Hay fechas que parten la historia como un hachazo. El 11 de septiembre de 1973 es una de esas. Ese martes, mientras La Moneda ardía bajo los cohetes de los Hawker Hunter, Chile no solo perdió a su presidente. Perdió algo mucho más profundo: la certeza de que las cosas podían resolverse hablando.

Salvador Allende había llegado al poder tres años antes con una promesa audaz: construir el socialismo sin fusiles, sin que corriera sangre. La «vía chilena» sonaba hermosa en los discursos, pero la realidad se empeñó en demostrar que los sueños también pueden convertirse en pesadillas.

Pedro Vuskovic, el arquitecto económico de la Unidad Popular, tenía una teoría seductora: si le ponían más plata en los bolsillos a los trabajadores, el país florecería como jardín en primavera. Al principio funcionó. En 1971 hubo una especie de borrachera colectiva, una sensación de que por fin las cosas iban por buen camino.

Pero las cuentas alegres duran poco cuando la matemática se rebela. La inflación se disparó como cohete de feria, los precios se descontrolaron y los estantes de los almacenes empezaron a escasear. El mercado negro floreció como maleza y las colas para conseguir aceite o azúcar se volvieron parte del paisaje urbano.

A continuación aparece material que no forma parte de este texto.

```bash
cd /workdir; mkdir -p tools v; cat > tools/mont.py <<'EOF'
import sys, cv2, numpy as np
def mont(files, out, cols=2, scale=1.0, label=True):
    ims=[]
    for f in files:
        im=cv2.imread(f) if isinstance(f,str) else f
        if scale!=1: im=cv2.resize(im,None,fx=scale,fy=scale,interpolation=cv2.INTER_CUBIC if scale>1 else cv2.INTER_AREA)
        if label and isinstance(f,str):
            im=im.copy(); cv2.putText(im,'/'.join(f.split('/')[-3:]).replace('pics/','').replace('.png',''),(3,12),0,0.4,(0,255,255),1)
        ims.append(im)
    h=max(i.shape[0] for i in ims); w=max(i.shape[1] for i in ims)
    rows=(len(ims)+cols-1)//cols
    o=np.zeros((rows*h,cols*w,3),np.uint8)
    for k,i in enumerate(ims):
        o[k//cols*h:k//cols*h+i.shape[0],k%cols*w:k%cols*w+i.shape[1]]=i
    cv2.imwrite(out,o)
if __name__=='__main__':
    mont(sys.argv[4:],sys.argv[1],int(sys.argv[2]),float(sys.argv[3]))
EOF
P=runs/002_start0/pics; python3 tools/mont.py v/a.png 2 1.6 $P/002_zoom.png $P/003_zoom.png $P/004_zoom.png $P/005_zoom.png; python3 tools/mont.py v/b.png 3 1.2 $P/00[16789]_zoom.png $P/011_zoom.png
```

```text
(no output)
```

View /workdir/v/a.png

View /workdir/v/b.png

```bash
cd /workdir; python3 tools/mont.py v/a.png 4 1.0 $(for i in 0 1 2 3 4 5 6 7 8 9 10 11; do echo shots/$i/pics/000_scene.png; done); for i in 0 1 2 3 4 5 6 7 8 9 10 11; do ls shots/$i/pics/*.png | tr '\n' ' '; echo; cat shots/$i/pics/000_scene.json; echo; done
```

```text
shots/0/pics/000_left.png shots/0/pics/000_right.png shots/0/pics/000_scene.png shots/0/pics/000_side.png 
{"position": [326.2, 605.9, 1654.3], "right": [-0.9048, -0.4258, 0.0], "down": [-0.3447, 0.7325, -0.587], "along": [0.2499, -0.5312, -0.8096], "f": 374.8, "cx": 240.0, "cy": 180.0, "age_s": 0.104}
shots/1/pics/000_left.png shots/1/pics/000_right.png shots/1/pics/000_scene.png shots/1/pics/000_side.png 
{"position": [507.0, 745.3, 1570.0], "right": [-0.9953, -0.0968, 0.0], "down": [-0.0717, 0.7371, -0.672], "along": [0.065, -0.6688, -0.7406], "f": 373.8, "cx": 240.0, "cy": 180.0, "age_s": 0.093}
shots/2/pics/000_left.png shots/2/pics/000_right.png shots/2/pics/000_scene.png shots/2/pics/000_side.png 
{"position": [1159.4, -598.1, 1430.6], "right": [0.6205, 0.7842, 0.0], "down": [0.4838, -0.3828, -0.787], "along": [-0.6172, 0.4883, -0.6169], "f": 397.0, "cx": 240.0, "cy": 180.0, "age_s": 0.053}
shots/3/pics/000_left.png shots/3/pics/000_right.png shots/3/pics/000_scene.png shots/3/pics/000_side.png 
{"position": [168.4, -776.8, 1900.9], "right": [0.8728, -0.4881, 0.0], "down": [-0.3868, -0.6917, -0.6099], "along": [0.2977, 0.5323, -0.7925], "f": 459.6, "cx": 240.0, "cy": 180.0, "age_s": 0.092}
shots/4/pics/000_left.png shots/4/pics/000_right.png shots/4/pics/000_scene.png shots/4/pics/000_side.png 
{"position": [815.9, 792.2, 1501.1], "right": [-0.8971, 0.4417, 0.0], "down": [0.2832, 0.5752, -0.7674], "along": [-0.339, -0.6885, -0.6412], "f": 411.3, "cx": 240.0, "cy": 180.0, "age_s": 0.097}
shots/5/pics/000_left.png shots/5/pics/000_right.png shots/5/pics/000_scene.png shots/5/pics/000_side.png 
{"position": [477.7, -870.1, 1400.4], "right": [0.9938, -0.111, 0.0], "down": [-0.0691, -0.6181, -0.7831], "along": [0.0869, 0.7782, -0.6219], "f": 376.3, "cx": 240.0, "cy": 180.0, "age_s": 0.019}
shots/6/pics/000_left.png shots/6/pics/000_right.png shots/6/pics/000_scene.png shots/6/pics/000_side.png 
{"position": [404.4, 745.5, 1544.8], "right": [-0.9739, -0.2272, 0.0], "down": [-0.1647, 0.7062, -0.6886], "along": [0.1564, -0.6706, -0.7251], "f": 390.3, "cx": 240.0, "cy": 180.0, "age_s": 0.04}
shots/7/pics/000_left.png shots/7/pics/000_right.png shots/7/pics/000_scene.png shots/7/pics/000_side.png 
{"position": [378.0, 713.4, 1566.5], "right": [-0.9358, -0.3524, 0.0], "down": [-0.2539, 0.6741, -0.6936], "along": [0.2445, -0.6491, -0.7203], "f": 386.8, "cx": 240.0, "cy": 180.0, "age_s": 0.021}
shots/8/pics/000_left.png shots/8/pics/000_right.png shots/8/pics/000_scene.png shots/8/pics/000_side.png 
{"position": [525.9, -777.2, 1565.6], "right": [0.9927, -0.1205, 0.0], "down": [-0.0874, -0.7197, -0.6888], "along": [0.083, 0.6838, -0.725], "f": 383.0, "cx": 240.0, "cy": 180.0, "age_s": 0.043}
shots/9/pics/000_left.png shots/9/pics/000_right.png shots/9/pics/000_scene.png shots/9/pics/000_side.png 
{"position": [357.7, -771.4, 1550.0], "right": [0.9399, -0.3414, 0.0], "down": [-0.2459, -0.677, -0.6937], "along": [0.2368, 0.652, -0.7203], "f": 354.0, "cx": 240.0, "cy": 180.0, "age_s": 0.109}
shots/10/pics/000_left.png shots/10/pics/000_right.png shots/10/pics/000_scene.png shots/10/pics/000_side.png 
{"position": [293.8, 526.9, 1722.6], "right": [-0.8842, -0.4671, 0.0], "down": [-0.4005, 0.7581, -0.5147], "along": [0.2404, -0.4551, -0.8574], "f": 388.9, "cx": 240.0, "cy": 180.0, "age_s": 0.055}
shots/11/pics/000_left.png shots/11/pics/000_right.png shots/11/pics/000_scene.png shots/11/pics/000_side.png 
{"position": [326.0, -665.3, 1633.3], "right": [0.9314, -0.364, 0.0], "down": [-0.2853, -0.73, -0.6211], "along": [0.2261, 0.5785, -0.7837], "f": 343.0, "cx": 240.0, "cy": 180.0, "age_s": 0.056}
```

Mientras Chile se desangraba en crisis, en Langley, Virginia, los tipos de la CIA movían sus fichas con la paciencia de ajedrecistas profesionales. No era paranoia: tenían dos planes, tan creativamente bautizados como «Track I» y «Track II». El primero buscaba tumbar a Allende por medios políticos. El segundo, más directo, apostaba al ruido de sables.

Un millón de dólares en las tres semanas previas al golpe. Plata que llegó a El Mercurio, a los gremios del transporte, a cualquiera que estuviera dispuesto a prender la pradera. No inventaron la crisis, pero la alimentaron como quien echa leña al fuego. La propia CIA lo reconocería después, con esa honestidad tardía que caracteriza a los documentos desclasificados: habían sido «importantes en la configuración del escenario adecuado para el golpe militar».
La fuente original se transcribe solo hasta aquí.